Samstag, 9. Mai 2020
Während viele wahlweise wegen frühzeitiger Hitze oder allgegenwärtigem Virenunheil im Heimkontor Kreise in den Teppich laufen, habe ich in den letzten Tagen ganz munter gewerkt und geschraubt und auch gesägt und fand dabei eine weitere kleine Kiste alter Familienfotos. Darunter auch ein recht schlecht erhaltenes (aber wer kann schon anderes von sich behaupten?) Bild von Urgroßonkel Ladislav.
Ein Flugbegeisterter, der Anfang des 20. Jahrhunderts, glaubt man den Erzählungen in der Familie, wohl den Kopf in den Wolken trug. Aber in jeder freien Minute neben der Landarbeit (manche meinen, er sei Schuster gewesen, was sein technisches Geschick erklären könnte), fleißig dabei, in einer alten Scheune allerlei Fluggeräte aus Latten und Gelumpe zusamenzuschrauben. Mit erstaunlichem Erfolg: Bald war es in seinem kleinen Dorf irgendwo in Westpreußen ein gewohntes Bild, daß er als wagemutiger Pilot ("A daring young man!" sagten spätere britische Weggefährten über ihn) mit knatterndem Motor über die Felder schwirrte wie eine betrunkene Fliege.
Wacklig oder nicht - seine Konstruktionen verschafften ihm frühen Ruhm bis in die nahe Kreisstadt. Mit seinem Modell Nummer 37 (ein lustiger Zufall, wie ich finde) ließ er sich, ein bißchen arg stolz vielleicht, aber mit beeindruckendem, irgendwie weltläufigen Schnäuzer im Photostudio porträtieren. (Beachtlich auch, ganz nebenbei bemerkt, daß dort ein ganzes Flugzeug hineinpasste.)

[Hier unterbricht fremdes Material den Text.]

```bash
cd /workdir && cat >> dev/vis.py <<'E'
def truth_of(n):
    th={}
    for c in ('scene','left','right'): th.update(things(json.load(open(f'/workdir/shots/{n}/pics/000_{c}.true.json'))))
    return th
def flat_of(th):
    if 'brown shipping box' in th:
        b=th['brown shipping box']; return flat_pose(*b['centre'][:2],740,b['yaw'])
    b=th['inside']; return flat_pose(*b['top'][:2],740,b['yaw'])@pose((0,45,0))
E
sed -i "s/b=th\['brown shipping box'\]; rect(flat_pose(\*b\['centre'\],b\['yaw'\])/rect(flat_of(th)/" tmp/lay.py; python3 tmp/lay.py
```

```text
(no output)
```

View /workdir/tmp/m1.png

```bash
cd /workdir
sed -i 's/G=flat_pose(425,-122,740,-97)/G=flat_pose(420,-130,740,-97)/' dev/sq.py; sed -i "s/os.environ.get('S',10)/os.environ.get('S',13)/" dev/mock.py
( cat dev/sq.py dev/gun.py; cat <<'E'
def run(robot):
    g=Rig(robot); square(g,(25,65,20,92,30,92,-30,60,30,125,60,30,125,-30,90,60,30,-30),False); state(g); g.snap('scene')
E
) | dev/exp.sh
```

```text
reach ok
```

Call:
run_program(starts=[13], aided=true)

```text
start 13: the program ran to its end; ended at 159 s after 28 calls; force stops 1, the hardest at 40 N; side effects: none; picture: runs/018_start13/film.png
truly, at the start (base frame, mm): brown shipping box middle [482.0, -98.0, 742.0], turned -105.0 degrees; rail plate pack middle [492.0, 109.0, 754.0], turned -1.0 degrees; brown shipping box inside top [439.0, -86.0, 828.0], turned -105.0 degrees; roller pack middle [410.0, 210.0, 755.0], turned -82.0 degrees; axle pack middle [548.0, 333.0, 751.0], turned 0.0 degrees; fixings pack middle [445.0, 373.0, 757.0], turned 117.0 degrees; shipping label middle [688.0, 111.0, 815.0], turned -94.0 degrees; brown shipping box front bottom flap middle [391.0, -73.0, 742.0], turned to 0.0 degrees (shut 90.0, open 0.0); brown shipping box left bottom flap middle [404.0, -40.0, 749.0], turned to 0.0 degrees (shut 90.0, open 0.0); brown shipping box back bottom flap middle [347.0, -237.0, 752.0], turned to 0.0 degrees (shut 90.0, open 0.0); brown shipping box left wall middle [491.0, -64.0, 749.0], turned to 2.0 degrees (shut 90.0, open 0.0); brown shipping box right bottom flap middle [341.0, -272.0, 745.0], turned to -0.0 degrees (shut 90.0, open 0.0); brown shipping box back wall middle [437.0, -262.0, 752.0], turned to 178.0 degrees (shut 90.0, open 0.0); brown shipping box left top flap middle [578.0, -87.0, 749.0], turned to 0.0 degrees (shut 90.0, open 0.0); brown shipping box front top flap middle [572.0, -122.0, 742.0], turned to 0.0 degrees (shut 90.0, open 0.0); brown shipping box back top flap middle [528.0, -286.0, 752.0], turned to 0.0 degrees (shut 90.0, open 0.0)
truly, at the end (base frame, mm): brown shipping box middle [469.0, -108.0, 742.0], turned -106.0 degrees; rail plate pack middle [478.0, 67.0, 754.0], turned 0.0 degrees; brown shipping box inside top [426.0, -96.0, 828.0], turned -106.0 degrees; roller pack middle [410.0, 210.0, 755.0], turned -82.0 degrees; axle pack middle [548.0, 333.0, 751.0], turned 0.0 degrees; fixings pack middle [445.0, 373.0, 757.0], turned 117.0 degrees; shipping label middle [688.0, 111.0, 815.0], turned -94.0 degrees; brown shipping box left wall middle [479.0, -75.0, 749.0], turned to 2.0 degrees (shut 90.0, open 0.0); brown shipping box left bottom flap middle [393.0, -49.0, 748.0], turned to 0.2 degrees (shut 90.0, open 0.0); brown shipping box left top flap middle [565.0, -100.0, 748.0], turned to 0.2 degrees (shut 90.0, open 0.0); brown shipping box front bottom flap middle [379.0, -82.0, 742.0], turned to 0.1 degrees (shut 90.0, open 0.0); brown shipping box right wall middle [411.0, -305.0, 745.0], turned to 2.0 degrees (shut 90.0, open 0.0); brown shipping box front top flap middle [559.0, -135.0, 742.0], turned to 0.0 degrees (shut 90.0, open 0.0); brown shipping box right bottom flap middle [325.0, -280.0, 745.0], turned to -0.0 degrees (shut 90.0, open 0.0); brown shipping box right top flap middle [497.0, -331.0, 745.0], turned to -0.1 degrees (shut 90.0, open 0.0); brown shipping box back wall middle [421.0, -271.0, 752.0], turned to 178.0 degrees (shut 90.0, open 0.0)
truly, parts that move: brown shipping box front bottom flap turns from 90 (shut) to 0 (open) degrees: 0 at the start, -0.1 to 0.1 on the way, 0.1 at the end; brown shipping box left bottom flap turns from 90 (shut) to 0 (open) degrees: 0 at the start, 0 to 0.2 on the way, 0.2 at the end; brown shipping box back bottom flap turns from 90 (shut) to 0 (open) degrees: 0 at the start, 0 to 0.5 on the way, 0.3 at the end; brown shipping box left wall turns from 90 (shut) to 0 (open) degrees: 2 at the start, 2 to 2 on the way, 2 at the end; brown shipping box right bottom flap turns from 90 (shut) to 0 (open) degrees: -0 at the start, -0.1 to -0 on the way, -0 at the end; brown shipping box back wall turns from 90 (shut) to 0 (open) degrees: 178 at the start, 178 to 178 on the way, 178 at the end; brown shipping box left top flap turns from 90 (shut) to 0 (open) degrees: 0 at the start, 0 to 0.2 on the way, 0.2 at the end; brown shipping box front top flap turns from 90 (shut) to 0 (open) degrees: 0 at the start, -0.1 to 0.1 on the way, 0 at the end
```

Sein Traum war wohl, da war sich Urgroßtante Wablonka in den wenigen ihrer überlieferten Briefe sicher, den Atlantik zu überqueren. Von Danzig über Paris zur Küste und dann gegen den Westwind wie der (verschollene) französische Kollege Charles Nungesser gen Nordamerika. Dazu kam es aber nicht. Er überquerte den Atlantik in den 20er-Jahren schließlich auf einem Frachter, sein Flugzeug Nr. 37 im Laderaum, und landete in Südamerika. Von seinem Leben dort ist nicht viel bekannt. Angeblich zog er zunächst als Kunstflieger mit einem Jahrmarkt von Brasilien aus bis nach Chile, scheiterte mit einer eigenen Flugschule und wurde schließlich Postflieger in der Andenregion. Dort soll er auch, ein braver Briefträger der Lüfte, 1929 abgestürzt sein. Bis heute hat man aber weder eine Spur von Urgroßonkel Ladislav noch von den Trümmern seiner Maschine gefunden.